Extra Credit #1: Molly used to write the James Beard award winning food blog Orangette and now writes a superb Substack called I’ve Got a Feeling that brings canny, bright and lovingly specific attention to the everyday.
Extra Credit #2: Molly is the co-host of the previously mentioned podcast I produce, Spilled Milk, where she tolerates her co-host Matthew, goes too deep into corporate history and sometimes laughs till she cries. We have fun. You should listen.
In the fiction of the self, the self is both author and character: We are constantly writing the novel of ourselves, inventing more and more of it on demand, in response to what the world asks of us. In this way, parts of us that are not exactly known or defined at one time become better defined as we go on creating; we can't undo anything, but we can clarify and interpret. …
I'd wanted so much to have a story that behaved, but instead I have a self.
Have you read any of these?
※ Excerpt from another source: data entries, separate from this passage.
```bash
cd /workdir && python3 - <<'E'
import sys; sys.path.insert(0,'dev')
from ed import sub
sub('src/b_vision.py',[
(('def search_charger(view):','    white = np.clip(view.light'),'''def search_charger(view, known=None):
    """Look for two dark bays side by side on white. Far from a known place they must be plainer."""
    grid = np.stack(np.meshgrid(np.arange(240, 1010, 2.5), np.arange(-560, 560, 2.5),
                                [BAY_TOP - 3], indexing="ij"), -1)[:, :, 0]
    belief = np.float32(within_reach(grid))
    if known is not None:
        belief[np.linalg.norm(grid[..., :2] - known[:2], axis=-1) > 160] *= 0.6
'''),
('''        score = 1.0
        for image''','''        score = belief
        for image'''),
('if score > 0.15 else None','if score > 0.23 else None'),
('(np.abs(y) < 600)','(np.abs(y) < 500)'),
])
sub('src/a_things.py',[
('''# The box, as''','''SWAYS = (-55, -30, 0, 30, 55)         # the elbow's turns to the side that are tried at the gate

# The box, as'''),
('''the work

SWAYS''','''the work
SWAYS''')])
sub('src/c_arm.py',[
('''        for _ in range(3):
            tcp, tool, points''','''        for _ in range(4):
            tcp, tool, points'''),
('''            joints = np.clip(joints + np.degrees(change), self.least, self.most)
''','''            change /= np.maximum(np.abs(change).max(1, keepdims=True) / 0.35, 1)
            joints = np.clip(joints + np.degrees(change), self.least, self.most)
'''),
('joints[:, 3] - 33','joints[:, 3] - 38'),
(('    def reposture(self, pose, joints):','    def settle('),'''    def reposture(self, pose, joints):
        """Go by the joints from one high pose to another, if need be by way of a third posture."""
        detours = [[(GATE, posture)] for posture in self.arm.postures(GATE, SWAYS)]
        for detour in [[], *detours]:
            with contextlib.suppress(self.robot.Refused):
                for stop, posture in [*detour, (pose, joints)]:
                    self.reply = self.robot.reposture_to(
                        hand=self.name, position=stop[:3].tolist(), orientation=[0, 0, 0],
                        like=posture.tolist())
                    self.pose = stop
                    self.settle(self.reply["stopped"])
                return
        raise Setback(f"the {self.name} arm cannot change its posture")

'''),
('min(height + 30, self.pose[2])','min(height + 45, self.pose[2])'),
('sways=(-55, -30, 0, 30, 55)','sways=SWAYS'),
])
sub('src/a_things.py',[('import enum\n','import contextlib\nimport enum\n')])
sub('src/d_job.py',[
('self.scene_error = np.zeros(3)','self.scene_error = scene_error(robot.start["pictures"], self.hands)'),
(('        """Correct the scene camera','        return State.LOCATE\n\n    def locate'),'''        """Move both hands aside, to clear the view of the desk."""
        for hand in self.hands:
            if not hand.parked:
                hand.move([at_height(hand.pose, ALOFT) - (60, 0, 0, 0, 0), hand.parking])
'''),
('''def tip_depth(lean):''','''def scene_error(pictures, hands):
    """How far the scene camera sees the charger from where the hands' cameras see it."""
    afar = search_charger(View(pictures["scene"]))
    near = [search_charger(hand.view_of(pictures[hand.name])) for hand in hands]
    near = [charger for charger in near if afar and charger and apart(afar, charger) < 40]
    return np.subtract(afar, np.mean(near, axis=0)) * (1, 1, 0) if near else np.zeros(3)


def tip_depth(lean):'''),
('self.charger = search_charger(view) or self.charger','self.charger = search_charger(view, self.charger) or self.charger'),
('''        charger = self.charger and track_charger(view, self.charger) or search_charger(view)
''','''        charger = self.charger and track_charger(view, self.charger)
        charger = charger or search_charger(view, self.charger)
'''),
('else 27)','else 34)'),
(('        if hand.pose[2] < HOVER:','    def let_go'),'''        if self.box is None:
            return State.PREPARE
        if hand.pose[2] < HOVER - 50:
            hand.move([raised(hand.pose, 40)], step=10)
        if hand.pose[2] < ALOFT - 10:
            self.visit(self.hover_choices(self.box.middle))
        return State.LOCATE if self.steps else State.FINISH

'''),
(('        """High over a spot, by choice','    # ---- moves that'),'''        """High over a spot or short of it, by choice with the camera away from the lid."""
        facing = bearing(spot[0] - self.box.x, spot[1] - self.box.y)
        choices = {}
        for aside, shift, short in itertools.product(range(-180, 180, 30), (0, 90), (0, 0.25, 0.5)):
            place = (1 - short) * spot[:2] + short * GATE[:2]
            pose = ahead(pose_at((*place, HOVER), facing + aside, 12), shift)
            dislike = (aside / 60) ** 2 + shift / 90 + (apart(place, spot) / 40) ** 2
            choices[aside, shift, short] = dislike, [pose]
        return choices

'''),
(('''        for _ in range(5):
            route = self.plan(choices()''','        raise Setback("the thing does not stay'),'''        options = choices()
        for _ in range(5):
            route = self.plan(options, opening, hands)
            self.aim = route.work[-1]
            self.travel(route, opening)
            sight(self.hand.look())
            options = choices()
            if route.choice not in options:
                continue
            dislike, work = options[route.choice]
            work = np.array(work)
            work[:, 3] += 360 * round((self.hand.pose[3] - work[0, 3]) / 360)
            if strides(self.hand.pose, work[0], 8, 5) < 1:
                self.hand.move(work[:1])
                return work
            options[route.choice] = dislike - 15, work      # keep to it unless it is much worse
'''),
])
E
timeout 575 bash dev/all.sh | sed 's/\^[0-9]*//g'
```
Do you have any other family centric memoirs to share?
previous installment = memoirs: body and mind
see all my thoughts on covers
in fact i just saw her yesterday. we played balderdash. this sounds made up but i assure you it is not.
I've been meaning to go back and comment on this, because when this newsletter showed up in my inbox I literally said, "YES THIS IS MY JAM." I have read two of these three (haven't read Priestdaddy) and they were both so good. Hard to choose which to recommend among the many family memoirs I've read in recent years. Nicole Chung's two books, for sure. While it's even more a family history than a memoir, I really liked Mott Street by Ava Chin. I enjoy memoirs in which the authors are researching and making discoveries about their family, like Inheritance by Dani Shapiro. I just started reading Group Living and Other Recipes, a memoir by Lola Milholland.
Priestdaddy finally got added to our digital library catalog! I’ve been wanting to read it since your last post that included it, so I’m glad you mentioned it again.